Sitting here at the keyboard, my thinking mind, conditioned as it is, spins on.  It judges. It compares. It exaggerates.  It speculates.  The cascading storylines mostly emerge as some form of grieving the loss, bemoaning my fate, and ruing the future.   
 
Yet, within a few moments, I pause.  I remember that all this fretting and complaining is just another snow job.  Like a good con man, these thoughts create their own reality -- and steal from me the richness of the present moment.

Here and Now

When I stop typing, sit up a bit straighter, breathe fully, and come to my senses in the present moment everything shifts.  More fully Present, the world expands beyond the tunnel vision of my thoughts.  My heart opens to a clearer, calmer, more expansive quality of consciousness.  I feel the Presence of something vast, mysterious, meaningful.
 
Life now feels just fine.
 
Outside the window, the joyful melody of a cardinal's morning song rides along the surface of the silence. The wind howls and tree limbs dance.  There is even a luminescence to the grayness in the skies that is mirrored in the puddles than yesterday's sun had created.  

As I sit here typing, this seems to happen whenever I pause.   I'm wondering what would happen if you (yes, you!) would pause, right here and now, and bring some of your attention to the sensations sparking through your body, take a few full, deep breaths , then turn your attention to the sights and sounds around you before moving on to click: (READ MORE.)


So, did you do that? (Pester.  Pester.).  

A Few Thoughts about Thought  

I'm not saying that thinking is bad.  In fact, over the years, having compared notes on mindfulness and meditation with lots of people, there seems to be a common misconception that the goal of meditation is NOT think.  Though it is true that there are sweet swathes of time that the thinking mind takes a break and leaves us in wonder, that's not the point.  In fact, as Practice deepens, we come to appreciate that this part of our mind is, in itself, an absolute wonder.  

Yes, it is true that left to its own devices, a fixation on thoughts can catapult us into endless dramas about yesterday and tomorrow.  Yet the part of our mind that generates thought is also capable of poetic brilliance.  It can create words that express insight and inspiration.   

As Buddha, Jesus, and the other seers and sages of the world's wisdom traditions have proclaimed, what we think matters.
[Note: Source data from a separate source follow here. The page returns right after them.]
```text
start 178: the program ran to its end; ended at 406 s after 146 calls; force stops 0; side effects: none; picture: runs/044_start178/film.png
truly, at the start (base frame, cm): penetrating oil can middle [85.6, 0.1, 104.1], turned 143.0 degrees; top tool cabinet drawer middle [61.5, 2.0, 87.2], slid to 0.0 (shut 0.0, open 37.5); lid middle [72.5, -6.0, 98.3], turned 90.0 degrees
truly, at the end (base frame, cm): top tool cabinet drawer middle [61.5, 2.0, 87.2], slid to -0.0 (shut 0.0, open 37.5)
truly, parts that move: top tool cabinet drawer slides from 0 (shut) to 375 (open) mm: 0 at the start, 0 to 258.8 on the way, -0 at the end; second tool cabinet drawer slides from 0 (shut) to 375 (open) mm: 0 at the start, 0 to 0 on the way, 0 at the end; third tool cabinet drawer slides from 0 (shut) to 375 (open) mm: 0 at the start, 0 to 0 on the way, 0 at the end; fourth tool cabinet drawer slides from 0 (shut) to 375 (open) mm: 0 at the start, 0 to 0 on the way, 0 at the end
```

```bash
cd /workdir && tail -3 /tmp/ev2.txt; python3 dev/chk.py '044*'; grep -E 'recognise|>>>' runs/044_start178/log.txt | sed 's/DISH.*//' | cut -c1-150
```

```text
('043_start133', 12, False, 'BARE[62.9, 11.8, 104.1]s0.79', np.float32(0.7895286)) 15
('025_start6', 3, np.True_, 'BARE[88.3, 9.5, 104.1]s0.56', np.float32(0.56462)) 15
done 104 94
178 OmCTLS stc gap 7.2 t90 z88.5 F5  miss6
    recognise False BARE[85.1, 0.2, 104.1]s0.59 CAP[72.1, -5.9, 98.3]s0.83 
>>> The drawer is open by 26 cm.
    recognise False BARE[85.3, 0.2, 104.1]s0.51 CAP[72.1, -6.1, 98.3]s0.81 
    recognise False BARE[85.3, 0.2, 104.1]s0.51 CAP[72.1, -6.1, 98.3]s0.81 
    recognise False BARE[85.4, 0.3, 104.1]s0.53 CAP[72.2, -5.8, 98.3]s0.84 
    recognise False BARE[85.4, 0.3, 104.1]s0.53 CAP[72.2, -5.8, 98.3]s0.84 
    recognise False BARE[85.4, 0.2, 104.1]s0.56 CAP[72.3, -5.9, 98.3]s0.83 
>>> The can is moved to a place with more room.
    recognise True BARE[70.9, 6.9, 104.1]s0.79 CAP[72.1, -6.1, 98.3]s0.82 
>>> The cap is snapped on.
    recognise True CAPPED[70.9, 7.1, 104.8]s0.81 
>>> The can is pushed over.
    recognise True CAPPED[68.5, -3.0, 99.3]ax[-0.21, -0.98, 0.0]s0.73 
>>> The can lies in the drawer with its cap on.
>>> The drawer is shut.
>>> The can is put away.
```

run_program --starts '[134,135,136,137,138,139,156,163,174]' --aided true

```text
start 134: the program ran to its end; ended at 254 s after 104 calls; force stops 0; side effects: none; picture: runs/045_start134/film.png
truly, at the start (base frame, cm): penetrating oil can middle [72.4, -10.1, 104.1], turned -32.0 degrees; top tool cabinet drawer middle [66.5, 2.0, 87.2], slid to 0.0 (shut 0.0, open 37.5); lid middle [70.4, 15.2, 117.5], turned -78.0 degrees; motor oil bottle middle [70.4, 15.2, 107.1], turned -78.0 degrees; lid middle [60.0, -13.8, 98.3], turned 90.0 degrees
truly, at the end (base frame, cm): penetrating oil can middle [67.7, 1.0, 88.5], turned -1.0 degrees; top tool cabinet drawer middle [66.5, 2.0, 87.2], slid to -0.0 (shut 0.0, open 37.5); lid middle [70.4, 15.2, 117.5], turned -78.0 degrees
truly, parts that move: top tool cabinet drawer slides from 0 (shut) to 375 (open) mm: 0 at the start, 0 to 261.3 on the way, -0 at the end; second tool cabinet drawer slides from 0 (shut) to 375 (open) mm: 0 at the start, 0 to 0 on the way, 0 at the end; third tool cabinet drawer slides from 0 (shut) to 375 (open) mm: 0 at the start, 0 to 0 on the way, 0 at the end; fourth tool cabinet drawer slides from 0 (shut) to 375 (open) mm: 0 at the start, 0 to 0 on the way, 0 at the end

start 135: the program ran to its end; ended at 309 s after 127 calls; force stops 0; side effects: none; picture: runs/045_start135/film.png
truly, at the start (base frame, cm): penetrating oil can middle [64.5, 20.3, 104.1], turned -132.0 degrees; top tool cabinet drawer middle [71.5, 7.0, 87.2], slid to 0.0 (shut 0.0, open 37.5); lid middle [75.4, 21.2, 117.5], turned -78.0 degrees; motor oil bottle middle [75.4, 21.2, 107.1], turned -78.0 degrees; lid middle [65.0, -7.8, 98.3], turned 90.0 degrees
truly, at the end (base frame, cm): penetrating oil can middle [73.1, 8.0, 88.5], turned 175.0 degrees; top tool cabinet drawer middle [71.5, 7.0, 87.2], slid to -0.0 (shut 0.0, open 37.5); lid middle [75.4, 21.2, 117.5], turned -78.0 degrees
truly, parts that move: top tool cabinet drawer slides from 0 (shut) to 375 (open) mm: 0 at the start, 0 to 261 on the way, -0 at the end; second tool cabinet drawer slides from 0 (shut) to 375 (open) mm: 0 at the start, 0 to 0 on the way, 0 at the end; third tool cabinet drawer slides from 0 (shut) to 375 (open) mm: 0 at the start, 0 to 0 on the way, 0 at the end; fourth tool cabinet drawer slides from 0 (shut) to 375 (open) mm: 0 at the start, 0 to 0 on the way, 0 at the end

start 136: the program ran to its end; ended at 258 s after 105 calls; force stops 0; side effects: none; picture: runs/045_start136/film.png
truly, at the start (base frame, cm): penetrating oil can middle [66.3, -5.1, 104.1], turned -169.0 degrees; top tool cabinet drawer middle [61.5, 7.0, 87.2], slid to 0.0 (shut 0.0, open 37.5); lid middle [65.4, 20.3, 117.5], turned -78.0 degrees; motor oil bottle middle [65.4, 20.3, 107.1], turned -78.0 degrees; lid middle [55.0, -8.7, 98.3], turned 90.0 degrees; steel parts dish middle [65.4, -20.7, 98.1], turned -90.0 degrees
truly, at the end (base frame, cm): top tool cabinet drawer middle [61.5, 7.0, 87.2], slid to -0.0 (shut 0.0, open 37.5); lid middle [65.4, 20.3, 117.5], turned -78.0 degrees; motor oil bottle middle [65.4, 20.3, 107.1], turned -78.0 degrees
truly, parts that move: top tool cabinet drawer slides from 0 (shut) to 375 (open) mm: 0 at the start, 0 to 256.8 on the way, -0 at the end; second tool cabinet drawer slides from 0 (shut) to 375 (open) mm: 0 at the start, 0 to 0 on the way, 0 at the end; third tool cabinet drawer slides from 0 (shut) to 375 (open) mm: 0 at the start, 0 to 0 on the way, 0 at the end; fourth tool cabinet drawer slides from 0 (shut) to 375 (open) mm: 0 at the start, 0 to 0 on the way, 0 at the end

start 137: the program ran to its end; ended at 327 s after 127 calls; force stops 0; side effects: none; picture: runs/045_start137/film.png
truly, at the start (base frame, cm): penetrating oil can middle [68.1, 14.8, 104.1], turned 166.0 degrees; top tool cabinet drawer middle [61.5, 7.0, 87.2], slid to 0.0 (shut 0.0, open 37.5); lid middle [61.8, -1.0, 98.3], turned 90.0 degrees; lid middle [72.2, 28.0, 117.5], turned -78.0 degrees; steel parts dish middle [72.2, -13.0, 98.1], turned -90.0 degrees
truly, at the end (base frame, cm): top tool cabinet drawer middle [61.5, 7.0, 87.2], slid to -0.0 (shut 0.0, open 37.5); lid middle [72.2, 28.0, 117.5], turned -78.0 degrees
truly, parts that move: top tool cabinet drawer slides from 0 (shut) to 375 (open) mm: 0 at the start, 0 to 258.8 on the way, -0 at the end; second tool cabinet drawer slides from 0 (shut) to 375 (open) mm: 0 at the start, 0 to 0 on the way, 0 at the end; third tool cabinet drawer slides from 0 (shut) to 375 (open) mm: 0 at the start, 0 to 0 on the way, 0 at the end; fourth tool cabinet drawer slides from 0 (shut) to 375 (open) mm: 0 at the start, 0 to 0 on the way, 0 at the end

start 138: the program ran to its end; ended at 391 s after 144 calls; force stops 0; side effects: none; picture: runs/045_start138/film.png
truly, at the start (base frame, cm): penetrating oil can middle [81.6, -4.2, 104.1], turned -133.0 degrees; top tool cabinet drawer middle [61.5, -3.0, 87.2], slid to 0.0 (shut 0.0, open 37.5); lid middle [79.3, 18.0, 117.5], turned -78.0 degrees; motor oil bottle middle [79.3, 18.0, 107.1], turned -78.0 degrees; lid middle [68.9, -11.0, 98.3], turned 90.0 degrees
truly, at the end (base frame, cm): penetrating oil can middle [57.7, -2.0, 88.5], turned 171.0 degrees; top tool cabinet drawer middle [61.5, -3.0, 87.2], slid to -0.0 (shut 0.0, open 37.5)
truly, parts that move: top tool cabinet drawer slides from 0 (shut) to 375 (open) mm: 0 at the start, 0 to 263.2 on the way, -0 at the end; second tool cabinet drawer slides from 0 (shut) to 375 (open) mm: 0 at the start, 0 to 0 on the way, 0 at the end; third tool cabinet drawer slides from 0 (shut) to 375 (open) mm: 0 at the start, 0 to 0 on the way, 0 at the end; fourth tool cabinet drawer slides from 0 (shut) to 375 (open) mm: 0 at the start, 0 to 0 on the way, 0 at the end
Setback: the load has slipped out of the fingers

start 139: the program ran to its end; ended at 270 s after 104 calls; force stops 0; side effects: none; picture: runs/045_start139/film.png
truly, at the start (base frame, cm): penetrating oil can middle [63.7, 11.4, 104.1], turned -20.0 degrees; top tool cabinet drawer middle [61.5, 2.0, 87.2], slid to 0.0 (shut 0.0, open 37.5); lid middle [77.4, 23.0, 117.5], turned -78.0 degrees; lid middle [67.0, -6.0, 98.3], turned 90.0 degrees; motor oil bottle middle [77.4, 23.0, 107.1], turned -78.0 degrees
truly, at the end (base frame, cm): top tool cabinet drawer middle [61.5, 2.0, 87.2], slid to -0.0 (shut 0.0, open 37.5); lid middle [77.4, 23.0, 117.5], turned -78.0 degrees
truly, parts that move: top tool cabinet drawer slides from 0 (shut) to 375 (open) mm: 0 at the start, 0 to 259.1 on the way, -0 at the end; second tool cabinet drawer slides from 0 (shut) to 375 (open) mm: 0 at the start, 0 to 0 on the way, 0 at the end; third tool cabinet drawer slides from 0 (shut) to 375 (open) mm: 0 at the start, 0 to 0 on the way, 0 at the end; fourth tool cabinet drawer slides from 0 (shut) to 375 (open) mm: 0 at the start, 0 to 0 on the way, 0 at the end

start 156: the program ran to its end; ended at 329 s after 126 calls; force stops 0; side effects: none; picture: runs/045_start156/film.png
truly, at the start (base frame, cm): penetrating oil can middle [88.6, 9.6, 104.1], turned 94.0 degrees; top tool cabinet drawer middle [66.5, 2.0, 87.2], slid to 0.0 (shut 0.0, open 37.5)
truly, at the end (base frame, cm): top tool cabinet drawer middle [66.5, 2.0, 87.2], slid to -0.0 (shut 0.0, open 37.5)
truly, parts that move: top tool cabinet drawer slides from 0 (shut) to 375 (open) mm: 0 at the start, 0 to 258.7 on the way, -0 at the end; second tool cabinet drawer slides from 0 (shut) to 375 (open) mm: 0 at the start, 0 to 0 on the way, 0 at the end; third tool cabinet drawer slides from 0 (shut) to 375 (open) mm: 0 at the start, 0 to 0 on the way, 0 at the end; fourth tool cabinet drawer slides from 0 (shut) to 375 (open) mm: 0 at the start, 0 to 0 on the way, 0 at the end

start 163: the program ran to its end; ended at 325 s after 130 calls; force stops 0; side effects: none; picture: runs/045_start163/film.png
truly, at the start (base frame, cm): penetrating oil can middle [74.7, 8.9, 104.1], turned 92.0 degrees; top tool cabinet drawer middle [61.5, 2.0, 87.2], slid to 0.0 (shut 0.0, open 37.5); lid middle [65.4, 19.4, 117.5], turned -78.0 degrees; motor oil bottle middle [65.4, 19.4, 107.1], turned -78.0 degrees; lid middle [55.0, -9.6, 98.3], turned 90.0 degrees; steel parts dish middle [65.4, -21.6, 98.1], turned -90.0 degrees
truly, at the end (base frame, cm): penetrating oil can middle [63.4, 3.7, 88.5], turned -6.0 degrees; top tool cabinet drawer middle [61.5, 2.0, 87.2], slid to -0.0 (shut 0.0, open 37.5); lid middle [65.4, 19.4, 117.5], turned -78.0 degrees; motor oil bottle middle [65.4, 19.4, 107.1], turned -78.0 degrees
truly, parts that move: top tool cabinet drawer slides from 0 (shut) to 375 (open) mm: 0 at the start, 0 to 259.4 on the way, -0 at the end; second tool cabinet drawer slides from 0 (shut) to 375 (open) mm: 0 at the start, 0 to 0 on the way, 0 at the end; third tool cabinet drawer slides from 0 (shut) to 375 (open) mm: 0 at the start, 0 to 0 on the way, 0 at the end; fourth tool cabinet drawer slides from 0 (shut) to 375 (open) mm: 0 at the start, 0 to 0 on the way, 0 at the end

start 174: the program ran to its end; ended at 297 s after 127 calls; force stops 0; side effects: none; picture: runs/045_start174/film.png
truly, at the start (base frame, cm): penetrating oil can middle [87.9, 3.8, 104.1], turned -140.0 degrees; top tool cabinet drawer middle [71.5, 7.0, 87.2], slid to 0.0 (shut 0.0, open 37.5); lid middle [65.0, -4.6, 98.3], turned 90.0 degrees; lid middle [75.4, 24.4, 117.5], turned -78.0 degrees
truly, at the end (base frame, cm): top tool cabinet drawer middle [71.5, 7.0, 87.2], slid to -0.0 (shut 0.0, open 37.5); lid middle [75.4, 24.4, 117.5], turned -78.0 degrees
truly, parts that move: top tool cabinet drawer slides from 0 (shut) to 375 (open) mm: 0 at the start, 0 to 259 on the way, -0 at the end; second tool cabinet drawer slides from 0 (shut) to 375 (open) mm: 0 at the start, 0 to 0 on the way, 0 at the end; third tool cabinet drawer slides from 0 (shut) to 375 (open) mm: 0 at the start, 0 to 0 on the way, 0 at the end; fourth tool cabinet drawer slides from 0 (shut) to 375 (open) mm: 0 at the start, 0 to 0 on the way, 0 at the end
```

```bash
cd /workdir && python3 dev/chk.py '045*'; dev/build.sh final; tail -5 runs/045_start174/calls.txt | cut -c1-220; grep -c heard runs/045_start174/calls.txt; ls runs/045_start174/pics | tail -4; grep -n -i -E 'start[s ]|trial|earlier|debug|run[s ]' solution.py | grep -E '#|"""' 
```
The nature of our thoughts serves to create the nature of our life experience.  Thoughts can help pave the way to hell -- or grease the rails to heaven. 

One of the major merits of Practice is that we are able to expand our awareness to embrace thought in the arms of a clearer, calmer, and more comprehensive quality of consciousness.  Simply Sitting Still -- and noticing when thought draws us away from our primary meditation object (be it body, breath, mantra, prayer, visualization, etc.) is a game-changer.  At that very moment, you engage the mind's ability to observe, rather than be totally immersed in, the part of our mind that generates discursive thought.  In engaging our capacity to simply witness our thoughts, we begin to gain a greater degree of freedom from our habitual way of reacting to life.   

Then, with Practice, the quality of experience shifts.  Over time, we are less likely to be "lost in thought."  Rather than dominating our awareness and becoming the overbearing soloist in the unique musical theater of our own life, the thinking mind returns to its proper place as a member of the choir.  
 
More fully present to the dancing sensations of breath and body, mindful awareness emerges.  Hearing the sounds play across the ever present silence, delighting in the symphony of colors, our hearts and mind open to the present moment.  Life emerges as the Miracle that it is. 

Our thoughts can sing in harmony with this -- or not.  Yet, in the all-embracing heart of awareness, even dissonance isn't necessarily a bad thing.  It simply is.  With Practice we may find that we can appreciate it as well.

At least, that's what I'm thinking at the moment!